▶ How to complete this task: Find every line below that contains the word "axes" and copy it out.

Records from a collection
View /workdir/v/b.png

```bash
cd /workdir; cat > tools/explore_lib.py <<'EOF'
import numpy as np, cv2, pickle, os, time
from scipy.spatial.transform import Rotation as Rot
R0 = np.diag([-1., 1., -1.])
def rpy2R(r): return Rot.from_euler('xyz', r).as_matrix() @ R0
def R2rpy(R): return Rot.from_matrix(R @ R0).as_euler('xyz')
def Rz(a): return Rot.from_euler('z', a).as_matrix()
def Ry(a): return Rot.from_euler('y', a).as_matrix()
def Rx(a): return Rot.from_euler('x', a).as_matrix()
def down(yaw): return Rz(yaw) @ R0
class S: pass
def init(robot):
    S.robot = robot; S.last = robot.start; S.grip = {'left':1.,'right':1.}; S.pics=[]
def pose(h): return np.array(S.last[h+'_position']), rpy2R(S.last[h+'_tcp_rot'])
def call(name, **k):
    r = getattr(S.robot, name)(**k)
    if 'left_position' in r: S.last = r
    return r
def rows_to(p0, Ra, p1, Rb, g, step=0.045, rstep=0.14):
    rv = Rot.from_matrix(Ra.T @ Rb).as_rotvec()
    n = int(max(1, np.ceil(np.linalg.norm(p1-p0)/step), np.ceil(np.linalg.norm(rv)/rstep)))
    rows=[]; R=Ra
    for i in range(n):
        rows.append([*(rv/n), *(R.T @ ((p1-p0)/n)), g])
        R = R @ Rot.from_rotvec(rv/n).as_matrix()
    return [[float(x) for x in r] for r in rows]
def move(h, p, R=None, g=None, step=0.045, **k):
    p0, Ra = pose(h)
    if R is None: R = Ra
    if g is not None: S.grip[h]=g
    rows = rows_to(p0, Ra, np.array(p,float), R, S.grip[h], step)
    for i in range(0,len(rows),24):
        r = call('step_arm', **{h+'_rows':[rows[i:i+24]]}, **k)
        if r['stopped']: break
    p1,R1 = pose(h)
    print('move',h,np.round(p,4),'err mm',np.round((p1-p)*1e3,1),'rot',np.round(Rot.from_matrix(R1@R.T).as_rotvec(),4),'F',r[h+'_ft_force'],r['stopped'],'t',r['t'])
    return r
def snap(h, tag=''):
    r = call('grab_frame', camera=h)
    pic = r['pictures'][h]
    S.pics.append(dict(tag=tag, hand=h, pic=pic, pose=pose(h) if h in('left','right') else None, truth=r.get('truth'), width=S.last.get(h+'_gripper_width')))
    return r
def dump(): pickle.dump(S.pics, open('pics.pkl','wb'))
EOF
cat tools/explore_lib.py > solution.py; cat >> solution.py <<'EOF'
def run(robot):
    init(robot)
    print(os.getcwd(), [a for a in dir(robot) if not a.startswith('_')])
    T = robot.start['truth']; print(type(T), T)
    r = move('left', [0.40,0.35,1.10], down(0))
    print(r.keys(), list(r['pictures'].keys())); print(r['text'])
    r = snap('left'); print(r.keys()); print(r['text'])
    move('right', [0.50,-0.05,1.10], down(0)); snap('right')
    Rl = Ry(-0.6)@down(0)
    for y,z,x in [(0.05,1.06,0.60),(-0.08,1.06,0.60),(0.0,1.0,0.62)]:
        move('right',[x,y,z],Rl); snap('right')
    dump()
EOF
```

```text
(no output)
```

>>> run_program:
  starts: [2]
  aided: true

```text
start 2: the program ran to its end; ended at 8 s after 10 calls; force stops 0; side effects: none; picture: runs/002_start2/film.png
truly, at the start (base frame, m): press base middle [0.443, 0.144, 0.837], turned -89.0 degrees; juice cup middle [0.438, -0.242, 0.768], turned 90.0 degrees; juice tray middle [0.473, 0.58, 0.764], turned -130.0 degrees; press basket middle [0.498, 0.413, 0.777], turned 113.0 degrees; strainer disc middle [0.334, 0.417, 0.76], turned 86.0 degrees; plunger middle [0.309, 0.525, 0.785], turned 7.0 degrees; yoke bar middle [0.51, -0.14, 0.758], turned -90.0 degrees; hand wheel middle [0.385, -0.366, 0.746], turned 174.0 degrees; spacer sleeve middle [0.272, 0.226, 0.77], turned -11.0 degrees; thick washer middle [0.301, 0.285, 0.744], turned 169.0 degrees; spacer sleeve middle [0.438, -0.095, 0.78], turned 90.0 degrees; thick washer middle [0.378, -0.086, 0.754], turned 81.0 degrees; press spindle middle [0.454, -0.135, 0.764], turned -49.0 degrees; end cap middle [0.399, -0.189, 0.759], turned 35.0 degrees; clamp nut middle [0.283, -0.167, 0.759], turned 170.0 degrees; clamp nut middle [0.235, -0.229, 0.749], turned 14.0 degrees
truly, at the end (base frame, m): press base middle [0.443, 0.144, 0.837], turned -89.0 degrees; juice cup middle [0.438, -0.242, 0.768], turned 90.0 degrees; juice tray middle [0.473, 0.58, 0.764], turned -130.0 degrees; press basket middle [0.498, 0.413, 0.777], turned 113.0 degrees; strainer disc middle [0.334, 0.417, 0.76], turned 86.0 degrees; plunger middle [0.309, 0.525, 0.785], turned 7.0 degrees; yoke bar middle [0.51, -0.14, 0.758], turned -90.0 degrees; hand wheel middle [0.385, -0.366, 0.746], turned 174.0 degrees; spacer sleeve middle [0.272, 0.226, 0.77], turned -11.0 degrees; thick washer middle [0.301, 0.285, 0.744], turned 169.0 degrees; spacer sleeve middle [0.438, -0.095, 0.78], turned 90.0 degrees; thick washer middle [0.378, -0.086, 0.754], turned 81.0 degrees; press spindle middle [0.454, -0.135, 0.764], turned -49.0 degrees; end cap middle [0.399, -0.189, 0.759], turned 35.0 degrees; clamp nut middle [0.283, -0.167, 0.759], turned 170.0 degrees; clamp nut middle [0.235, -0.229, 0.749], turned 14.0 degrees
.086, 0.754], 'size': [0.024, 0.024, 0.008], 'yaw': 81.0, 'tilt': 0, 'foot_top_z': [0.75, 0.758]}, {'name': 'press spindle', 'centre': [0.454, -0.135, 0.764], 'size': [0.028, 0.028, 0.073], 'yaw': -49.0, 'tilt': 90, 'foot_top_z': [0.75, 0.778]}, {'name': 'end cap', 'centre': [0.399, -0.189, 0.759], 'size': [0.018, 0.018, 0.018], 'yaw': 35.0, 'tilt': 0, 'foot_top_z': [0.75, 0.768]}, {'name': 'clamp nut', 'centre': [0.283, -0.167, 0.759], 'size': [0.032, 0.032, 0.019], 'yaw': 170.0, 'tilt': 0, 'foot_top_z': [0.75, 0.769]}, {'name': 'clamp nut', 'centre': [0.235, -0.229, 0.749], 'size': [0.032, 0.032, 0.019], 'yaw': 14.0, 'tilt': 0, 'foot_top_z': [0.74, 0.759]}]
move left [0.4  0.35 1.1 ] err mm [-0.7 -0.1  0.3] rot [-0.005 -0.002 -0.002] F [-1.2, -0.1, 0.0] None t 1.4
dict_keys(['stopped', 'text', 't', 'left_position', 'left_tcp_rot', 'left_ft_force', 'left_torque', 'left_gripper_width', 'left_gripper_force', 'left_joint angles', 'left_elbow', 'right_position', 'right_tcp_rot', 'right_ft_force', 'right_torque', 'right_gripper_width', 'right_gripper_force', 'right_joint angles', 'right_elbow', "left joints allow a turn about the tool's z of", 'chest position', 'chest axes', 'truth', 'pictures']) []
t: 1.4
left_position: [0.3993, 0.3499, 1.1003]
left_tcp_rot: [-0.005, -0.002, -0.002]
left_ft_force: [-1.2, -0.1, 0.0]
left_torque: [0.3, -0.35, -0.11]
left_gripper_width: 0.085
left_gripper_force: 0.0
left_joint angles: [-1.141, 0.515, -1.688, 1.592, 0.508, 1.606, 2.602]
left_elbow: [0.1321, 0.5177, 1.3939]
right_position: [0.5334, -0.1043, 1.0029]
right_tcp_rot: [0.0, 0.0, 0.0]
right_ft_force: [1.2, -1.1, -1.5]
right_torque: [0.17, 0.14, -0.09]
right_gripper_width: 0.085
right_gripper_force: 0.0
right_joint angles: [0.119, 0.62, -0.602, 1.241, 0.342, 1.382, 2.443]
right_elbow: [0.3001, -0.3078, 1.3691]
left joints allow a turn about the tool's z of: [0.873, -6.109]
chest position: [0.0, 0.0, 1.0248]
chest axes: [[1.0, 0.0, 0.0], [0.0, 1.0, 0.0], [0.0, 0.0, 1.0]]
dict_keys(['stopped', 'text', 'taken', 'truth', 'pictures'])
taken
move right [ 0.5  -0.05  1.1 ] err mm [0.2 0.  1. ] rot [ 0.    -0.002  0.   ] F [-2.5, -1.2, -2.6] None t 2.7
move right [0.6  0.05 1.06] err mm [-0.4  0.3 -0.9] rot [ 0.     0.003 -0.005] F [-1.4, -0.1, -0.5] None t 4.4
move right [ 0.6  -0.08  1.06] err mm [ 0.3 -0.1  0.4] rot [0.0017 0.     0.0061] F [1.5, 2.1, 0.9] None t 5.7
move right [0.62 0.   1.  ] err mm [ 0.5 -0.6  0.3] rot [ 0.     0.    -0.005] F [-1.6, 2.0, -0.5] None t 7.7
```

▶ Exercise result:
dict_keys(['stopped', 'text', 't', 'left_position', 'left_tcp_rot', 'left_ft_force', 'left_torque', 'left_gripper_width', 'left_gripper_force', 'left_joint angles', 'left_elbow', 'right_position', 'right_tcp_rot', 'right_ft_force', 'right_torque', 'right_gripper_width', 'right_gripper_force', 'right_joint angles', 'right_elbow', "left joints allow a turn about the tool's z of", 'chest position', 'chest axes', 'truth', 'pictures']) []
chest axes: [[1.0, 0.0, 0.0], [0.0, 1.0, 0.0], [0.0, 0.0, 1.0]]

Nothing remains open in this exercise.